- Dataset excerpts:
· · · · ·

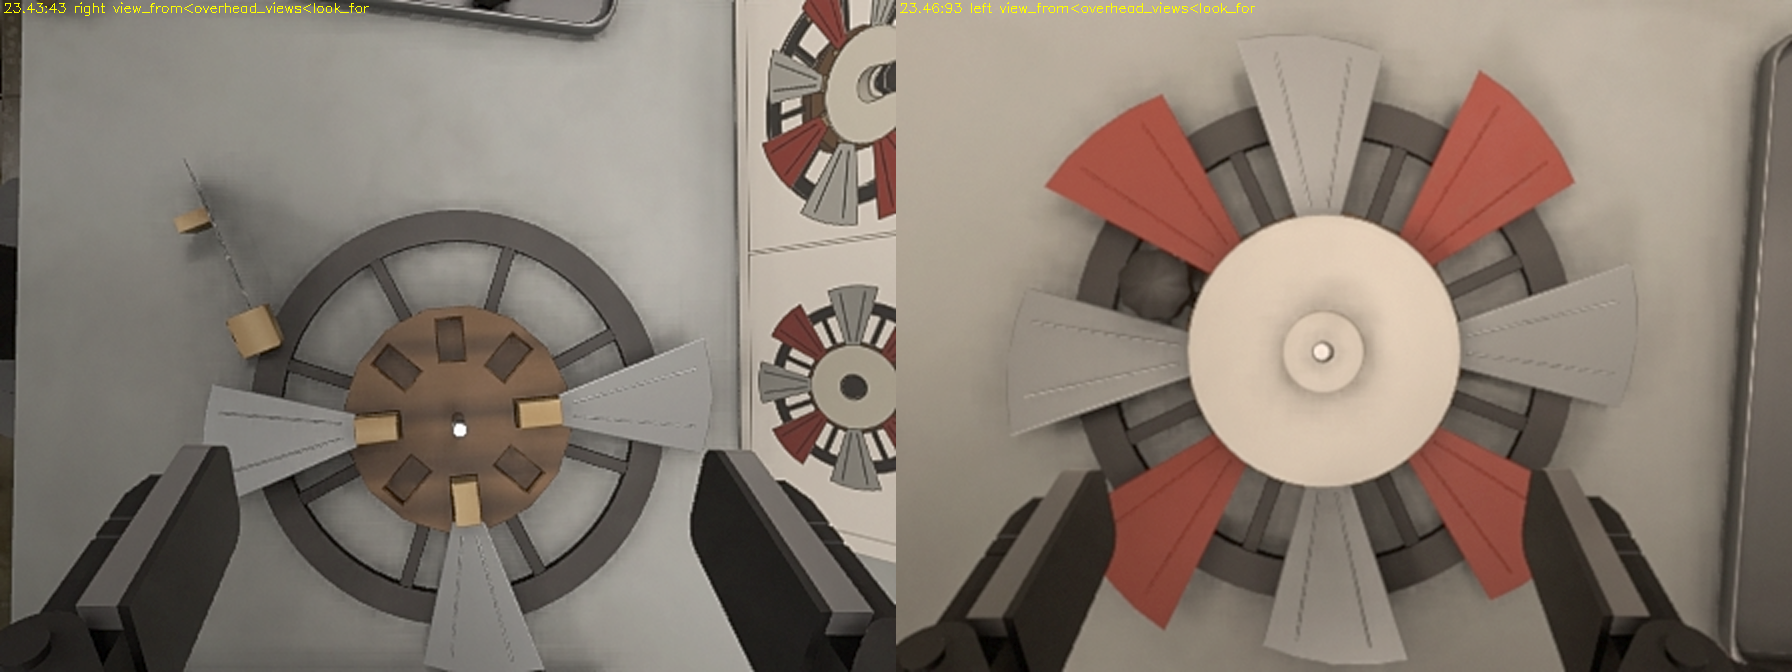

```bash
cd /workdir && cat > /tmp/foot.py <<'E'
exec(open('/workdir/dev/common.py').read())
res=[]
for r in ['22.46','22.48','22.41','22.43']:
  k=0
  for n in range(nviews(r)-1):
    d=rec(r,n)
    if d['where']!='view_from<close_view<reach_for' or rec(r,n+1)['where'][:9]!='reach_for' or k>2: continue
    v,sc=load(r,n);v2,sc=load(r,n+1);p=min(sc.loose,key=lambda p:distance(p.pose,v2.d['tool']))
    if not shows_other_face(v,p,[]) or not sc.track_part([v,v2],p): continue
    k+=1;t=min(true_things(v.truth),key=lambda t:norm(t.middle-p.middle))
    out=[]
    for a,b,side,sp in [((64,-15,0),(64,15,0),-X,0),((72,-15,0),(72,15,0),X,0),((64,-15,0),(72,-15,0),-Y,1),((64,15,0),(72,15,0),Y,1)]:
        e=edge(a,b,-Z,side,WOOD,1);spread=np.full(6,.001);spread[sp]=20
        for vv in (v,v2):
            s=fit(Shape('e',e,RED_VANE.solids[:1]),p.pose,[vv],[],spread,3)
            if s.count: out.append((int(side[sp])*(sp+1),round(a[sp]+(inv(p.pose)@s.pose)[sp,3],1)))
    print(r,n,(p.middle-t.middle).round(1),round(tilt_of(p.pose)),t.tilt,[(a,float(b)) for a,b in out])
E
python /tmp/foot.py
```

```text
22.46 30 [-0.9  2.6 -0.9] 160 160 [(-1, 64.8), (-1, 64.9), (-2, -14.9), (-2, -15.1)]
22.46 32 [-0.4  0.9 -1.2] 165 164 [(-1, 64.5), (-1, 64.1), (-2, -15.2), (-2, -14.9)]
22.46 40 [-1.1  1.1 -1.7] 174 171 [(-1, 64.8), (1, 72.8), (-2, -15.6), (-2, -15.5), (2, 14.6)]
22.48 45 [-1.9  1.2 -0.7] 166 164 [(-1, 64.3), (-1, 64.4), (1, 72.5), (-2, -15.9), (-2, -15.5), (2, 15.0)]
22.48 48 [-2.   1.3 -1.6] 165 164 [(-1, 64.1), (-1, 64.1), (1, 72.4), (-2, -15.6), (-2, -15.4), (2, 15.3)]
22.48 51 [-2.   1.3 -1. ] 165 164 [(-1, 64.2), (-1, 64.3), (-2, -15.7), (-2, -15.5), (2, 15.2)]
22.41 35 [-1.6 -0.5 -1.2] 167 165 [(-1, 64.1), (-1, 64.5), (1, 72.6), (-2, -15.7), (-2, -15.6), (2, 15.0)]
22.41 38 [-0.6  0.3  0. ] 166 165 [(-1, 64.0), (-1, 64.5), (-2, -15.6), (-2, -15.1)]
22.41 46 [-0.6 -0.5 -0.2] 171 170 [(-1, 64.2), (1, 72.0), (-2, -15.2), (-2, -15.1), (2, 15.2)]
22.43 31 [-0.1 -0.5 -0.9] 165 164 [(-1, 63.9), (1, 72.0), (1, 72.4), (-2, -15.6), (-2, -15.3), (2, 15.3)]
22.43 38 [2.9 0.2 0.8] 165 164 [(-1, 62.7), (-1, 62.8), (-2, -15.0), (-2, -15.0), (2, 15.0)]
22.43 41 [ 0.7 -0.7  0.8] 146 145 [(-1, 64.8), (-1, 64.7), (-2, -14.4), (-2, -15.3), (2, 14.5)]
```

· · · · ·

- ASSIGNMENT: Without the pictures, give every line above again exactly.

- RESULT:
```bash
cd /workdir && cat > /tmp/foot.py <<'E'
exec(open('/workdir/dev/common.py').read())
res=[]
for r in ['22.46','22.48','22.41','22.43']:
  k=0
  for n in range(nviews(r)-1):
    d=rec(r,n)
    if d['where']!='view_from<close_view<reach_for' or rec(r,n+1)['where'][:9]!='reach_for' or k>2: continue
    v,sc=load(r,n);v2,sc=load(r,n+1);p=min(sc.loose,key=lambda p:distance(p.pose,v2.d['tool']))
    if not shows_other_face(v,p,[]) or not sc.track_part([v,v2],p): continue
    k+=1;t=min(true_things(v.truth),key=lambda t:norm(t.middle-p.middle))
    out=[]
    for a,b,side,sp in [((64,-15,0),(64,15,0),-X,0),((72,-15,0),(72,15,0),X,0),((64,-15,0),(72,-15,0),-Y,1),((64,15,0),(72,15,0),Y,1)]:
        e=edge(a,b,-Z,side,WOOD,1);spread=np.full(6,.001);spread[sp]=20
        for vv in (v,v2):
            s=fit(Shape('e',e,RED_VANE.solids[:1]),p.pose,[vv],[],spread,3)
            if s.count: out.append((int(side[sp])*(sp+1),round(a[sp]+(inv(p.pose)@s.pose)[sp,3],1)))
    print(r,n,(p.middle-t.middle).round(1),round(tilt_of(p.pose)),t.tilt,[(a,float(b)) for a,b in out])
E
python /tmp/foot.py
```

```text
22.46 30 [-0.9  2.6 -0.9] 160 160 [(-1, 64.8), (-1, 64.9), (-2, -14.9), (-2, -15.1)]
22.46 32 [-0.4  0.9 -1.2] 165 164 [(-1, 64.5), (-1, 64.1), (-2, -15.2), (-2, -14.9)]
22.46 40 [-1.1  1.1 -1.7] 174 171 [(-1, 64.8), (1, 72.8), (-2, -15.6), (-2, -15.5), (2, 14.6)]
22.48 45 [-1.9  1.2 -0.7] 166 164 [(-1, 64.3), (-1, 64.4), (1, 72.5), (-2, -15.9), (-2, -15.5), (2, 15.0)]
22.48 48 [-2.   1.3 -1.6] 165 164 [(-1, 64.1), (-1, 64.1), (1, 72.4), (-2, -15.6), (-2, -15.4), (2, 15.3)]
22.48 51 [-2.   1.3 -1. ] 165 164 [(-1, 64.2), (-1, 64.3), (-2, -15.7), (-2, -15.5), (2, 15.2)]
22.41 35 [-1.6 -0.5 -1.2] 167 165 [(-1, 64.1), (-1, 64.5), (1, 72.6), (-2, -15.7), (-2, -15.6), (2, 15.0)]
22.41 38 [-0.6  0.3  0. ] 166 165 [(-1, 64.0), (-1, 64.5), (-2, -15.6), (-2, -15.1)]
22.41 46 [-0.6 -0.5 -0.2] 171 170 [(-1, 64.2), (1, 72.0), (-2, -15.2), (-2, -15.1), (2, 15.2)]
22.43 31 [-0.1 -0.5 -0.9] 165 164 [(-1, 63.9), (1, 72.0), (1, 72.4), (-2, -15.6), (-2, -15.3), (2, 15.3)]
22.43 38 [2.9 0.2 0.8] 165 164 [(-1, 62.7), (-1, 62.8), (-2, -15.0), (-2, -15.0), (2, 15.0)]
22.43 41 [ 0.7 -0.7  0.8] 146 145 [(-1, 64.8), (-1, 64.7), (-2, -14.4), (-2, -15.3), (2, 14.5)]
```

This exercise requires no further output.